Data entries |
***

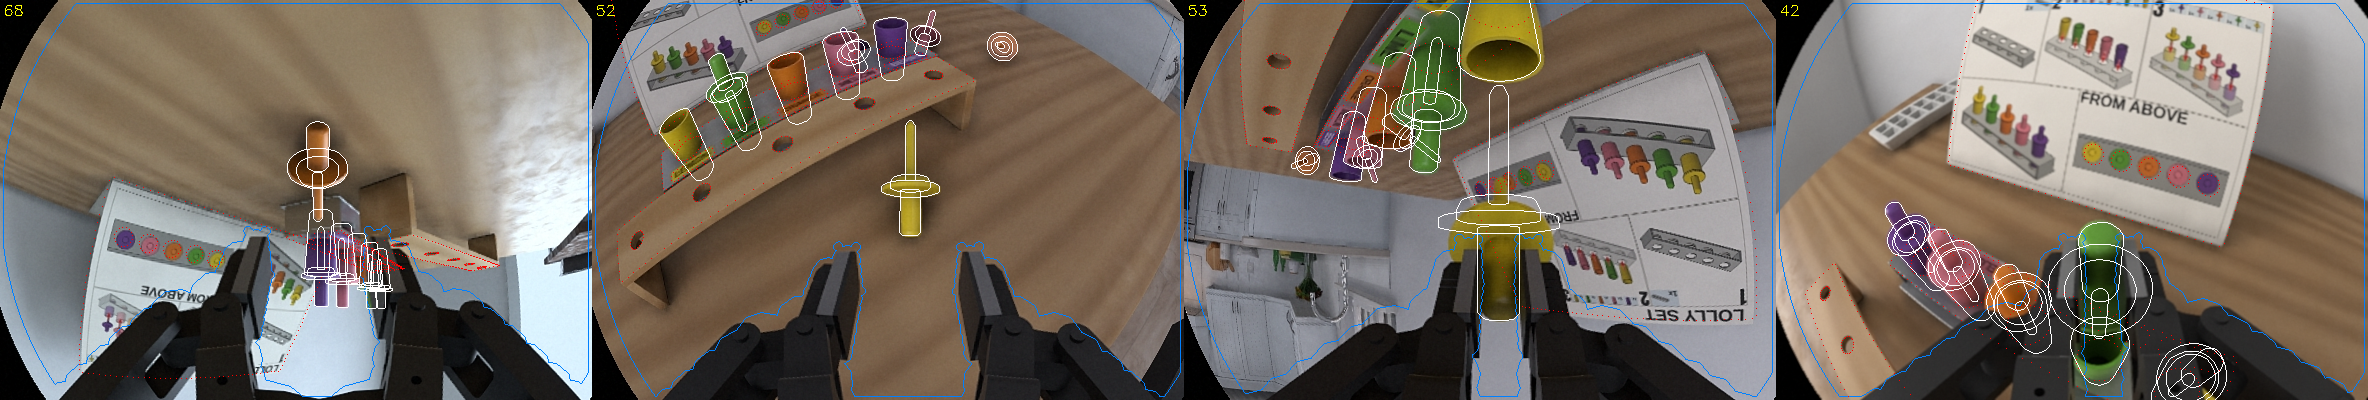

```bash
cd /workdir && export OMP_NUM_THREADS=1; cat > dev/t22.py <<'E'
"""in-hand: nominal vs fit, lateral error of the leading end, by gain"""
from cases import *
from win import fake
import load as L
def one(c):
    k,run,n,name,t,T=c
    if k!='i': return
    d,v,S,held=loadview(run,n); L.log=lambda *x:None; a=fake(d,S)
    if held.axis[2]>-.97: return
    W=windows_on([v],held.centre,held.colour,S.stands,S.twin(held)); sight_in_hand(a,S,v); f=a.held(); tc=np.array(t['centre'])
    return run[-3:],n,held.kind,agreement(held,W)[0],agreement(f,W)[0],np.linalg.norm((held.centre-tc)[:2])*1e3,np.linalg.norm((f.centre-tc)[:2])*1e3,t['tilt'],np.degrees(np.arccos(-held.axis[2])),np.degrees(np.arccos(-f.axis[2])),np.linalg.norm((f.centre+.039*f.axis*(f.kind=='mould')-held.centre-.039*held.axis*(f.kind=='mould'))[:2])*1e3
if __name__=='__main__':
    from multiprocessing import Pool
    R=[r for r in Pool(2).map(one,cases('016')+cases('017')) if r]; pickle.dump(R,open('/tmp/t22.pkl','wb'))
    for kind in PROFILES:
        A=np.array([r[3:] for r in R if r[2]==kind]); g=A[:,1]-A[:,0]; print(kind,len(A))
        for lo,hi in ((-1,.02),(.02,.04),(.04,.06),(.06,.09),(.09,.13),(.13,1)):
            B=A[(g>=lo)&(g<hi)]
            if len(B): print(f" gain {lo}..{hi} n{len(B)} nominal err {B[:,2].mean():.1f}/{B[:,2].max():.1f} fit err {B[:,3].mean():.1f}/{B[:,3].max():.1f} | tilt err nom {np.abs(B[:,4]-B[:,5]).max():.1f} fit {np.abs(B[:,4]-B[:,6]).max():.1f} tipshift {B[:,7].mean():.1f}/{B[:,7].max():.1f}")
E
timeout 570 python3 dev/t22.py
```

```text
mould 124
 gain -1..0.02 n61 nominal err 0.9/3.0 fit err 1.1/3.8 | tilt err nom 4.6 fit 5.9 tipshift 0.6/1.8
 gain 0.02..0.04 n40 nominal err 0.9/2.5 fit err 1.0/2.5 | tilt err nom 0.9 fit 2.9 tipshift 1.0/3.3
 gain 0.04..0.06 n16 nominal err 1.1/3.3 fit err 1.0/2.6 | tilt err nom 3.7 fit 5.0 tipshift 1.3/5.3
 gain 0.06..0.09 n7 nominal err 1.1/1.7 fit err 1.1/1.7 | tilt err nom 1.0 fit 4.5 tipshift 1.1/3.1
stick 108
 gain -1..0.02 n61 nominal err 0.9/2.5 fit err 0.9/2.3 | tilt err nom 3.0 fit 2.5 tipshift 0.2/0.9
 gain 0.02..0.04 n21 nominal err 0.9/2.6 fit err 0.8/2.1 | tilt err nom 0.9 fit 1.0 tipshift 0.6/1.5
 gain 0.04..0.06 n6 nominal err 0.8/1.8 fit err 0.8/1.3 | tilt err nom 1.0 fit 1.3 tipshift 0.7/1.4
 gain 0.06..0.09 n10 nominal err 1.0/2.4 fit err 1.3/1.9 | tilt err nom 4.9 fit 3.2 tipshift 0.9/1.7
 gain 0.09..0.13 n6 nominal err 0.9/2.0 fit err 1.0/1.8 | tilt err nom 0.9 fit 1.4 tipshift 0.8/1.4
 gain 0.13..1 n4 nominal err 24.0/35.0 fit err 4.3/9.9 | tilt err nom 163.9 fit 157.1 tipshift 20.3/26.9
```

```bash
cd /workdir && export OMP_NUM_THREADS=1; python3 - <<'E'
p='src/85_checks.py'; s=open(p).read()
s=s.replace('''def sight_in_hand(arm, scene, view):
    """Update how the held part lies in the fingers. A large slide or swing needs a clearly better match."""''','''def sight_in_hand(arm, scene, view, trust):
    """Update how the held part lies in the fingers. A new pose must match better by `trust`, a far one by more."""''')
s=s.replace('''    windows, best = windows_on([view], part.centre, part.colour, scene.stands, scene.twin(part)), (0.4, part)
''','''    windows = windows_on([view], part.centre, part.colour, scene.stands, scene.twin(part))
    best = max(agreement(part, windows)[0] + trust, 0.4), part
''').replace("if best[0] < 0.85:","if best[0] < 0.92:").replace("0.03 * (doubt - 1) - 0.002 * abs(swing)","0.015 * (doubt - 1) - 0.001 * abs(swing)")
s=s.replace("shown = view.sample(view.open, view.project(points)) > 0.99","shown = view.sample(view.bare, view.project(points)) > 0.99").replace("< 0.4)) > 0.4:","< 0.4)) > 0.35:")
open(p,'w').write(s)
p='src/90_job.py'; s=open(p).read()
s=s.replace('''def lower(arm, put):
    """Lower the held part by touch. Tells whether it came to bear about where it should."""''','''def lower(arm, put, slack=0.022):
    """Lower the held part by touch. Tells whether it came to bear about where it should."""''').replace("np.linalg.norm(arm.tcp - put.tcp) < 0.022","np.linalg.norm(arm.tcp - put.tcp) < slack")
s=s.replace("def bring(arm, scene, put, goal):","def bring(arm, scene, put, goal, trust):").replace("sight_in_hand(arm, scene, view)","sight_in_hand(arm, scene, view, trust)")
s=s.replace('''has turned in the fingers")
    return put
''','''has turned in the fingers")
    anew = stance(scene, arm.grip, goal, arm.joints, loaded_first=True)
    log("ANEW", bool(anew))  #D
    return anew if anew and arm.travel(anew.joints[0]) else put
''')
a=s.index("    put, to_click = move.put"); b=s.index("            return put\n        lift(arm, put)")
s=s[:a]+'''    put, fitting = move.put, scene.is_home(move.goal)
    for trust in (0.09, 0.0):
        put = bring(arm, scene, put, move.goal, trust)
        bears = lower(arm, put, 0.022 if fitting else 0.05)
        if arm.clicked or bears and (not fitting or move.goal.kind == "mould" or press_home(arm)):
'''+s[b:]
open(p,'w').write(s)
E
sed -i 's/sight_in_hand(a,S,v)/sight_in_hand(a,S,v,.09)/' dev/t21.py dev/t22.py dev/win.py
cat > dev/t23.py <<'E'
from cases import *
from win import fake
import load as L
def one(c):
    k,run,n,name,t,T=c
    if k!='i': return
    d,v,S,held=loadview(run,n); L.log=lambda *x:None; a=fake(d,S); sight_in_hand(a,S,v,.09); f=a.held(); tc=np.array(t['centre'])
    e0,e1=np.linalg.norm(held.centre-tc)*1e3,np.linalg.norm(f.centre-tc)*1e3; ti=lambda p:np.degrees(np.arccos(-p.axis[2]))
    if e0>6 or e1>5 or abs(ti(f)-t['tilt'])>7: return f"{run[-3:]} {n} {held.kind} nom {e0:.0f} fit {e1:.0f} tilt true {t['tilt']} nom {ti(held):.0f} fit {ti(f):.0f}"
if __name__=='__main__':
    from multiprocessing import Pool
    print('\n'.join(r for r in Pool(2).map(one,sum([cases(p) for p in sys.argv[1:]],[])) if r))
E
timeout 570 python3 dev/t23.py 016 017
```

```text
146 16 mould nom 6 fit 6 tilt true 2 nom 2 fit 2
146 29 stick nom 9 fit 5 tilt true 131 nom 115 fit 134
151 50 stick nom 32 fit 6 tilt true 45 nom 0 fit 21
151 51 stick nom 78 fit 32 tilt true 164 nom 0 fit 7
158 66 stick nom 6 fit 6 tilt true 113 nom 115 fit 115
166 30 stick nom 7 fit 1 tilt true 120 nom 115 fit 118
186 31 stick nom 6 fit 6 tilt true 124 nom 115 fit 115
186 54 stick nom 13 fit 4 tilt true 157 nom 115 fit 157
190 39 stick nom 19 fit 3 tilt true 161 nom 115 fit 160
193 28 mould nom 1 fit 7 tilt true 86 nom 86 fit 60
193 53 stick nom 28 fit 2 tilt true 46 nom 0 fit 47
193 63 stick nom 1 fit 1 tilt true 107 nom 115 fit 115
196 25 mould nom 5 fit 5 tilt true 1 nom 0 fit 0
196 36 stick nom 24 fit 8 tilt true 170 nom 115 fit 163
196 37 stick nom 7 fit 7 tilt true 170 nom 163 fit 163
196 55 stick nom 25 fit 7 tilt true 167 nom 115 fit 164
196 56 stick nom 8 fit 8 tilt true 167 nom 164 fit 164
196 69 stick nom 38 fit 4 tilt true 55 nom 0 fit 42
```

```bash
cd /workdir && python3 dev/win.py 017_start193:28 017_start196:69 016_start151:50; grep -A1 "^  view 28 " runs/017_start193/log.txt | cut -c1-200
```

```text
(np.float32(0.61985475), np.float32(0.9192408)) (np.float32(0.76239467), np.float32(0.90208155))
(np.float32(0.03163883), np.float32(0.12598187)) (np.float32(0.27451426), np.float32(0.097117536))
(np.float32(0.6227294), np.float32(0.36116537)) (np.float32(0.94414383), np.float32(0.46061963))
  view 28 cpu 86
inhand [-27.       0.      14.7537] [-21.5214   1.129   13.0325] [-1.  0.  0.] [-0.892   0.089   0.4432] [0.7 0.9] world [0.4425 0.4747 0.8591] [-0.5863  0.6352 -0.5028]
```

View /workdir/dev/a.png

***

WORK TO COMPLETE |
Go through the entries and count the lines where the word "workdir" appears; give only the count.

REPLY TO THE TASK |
4